At a glanceWhat: Found Footage Festival When: Sunday, Dec. 7 at 7:30 p.m. Where: Bijou Arts Cinemas, 429 E. 13th Ave. How Much: $10 Details: Be a part of the show by bringing any of your awkward home movies, stolen work-orientation videos, or thrift store finds for a chance to have them included in the next installment of the Found Footage Festival. |
Back in 1991, Nick Prueher and Joe Pickett stumbled across a training video called “Inside and Outside Custodial Duties” at a McDonald’s in their home state of Wisconsin. The bad tracking, rigid acting and absurd premise immediately had them hooked. And since then, the two have collected a mountainous assortment of bizarre videos once lost and forgotten, but re-found for the ironic enjoyment of audiences nationwide.
“A few years ago I found an old video of Arnold Schwarzenegger’s Carnivale in Rio at the Salvation Army,” said Prueher, who works as a producer for “The Colbert Report.” “It had this really young-looking Arnold, and it was just this after dark travel video from 1983 with Arnold basically groping every woman in sight.”
Sunday’s screening will feature the fourth installment of the Found Footage series. Running at about an hour, the final presentation is a mere fraction of the hundreds of discarded videos that Prueher and Pickett picked up from Goodwills, Value Villages and dumpsters across the country. The videos that made the cut are comedic treasures, but it took a lot of digging through trash to find them.

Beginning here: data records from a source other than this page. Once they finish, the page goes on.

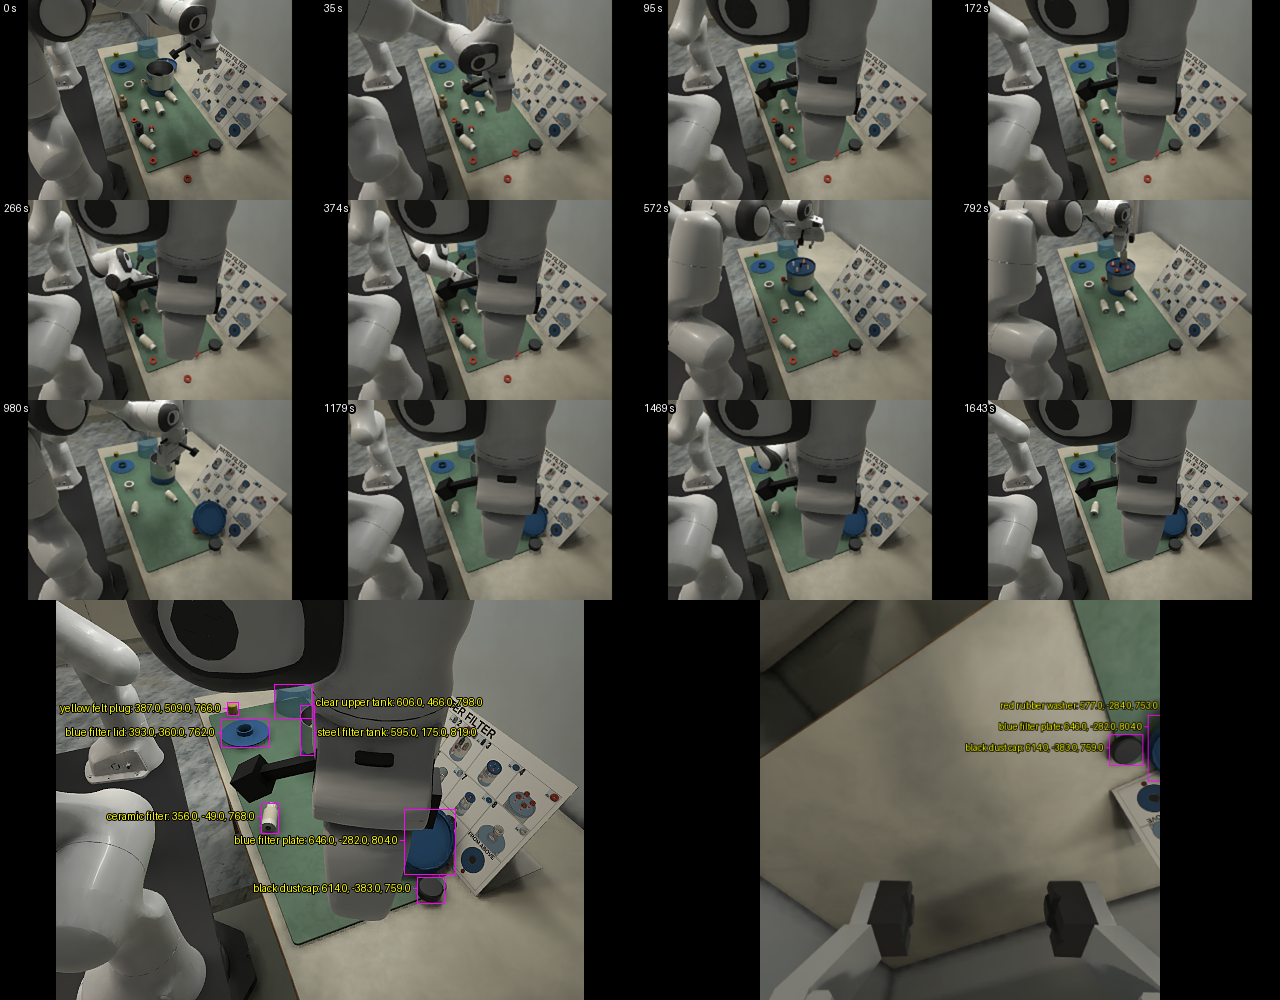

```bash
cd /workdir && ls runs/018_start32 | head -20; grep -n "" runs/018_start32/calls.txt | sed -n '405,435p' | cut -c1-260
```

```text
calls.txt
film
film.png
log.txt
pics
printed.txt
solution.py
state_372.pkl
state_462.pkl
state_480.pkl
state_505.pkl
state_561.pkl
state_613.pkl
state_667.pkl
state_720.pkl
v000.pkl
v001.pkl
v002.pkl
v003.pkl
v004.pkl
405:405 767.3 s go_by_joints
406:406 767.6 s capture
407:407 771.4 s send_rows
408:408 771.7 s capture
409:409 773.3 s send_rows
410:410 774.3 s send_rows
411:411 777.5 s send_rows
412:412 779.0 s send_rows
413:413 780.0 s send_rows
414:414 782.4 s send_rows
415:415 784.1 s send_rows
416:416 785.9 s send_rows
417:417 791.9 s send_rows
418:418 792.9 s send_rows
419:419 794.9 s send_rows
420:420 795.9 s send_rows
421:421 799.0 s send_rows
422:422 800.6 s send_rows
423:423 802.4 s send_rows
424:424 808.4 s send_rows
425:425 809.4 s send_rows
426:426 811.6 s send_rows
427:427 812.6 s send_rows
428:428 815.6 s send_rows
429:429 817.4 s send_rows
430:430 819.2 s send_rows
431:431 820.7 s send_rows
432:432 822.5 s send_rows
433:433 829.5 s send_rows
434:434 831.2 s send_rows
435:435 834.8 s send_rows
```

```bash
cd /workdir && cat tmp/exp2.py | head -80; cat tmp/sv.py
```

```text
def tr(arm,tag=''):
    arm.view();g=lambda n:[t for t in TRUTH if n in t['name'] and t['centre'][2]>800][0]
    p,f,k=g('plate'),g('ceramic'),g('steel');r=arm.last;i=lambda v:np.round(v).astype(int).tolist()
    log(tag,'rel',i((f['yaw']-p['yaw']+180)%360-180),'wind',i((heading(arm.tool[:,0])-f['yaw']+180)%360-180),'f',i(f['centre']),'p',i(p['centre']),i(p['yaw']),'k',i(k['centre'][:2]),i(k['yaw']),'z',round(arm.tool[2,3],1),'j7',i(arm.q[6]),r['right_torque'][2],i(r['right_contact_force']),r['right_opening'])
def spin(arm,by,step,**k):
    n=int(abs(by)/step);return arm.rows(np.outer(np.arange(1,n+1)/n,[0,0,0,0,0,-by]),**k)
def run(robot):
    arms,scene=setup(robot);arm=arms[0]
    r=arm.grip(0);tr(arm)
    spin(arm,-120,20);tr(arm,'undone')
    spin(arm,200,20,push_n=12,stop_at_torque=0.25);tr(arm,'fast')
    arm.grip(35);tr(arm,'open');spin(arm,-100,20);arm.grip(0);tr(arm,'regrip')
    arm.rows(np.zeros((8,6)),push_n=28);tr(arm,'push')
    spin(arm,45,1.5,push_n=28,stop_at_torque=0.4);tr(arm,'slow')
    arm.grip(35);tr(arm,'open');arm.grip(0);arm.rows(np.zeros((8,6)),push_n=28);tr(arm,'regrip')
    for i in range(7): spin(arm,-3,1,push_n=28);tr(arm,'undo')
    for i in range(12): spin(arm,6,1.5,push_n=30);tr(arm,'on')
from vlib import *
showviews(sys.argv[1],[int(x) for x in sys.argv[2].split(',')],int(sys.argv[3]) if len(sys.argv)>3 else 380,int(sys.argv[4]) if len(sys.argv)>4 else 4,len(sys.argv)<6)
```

“It’s really not an exact science,” Pruehler said. “A lot of it is just picking up every tape that looks promising and then going back and looking through tape by tape to see what’s good. It’s a needle in a haystack.”
The videos compiled for Found Footage have to follow a simple criteria before they can be included in the show. First, the video has to be a legitimately found, actual piece of video tape – it can’t be taken off the Internet. Second, it must be unintentionally funny.
“Something we are drawn to is people with a lot of ambition and very little talent,” Prueher said. “And luckily for us, there is no shortage of those people who had access to video equipment.”
Prueher and Pickett will be on hand Sunday to provide live commentary on all of their workplace sexual harassment and feline toilet training videos. They will introduce each video and explain how they found it, then proceed to make fun of it as the clip rolls.
“A lot of these remarks come from just watching these videos, like, dozens of times,” Pruehler said. “Occasionally inspiration strikes and you just shout something out that you found funny.”
The Found Footage Festival will not be just a spectator event. Everybody attending is encouraged to shout out their own insults, inputs and jokes if and when they feel inspired. And if anybody wants to bring in their own found video, Prueher and Pickett would love to have a look.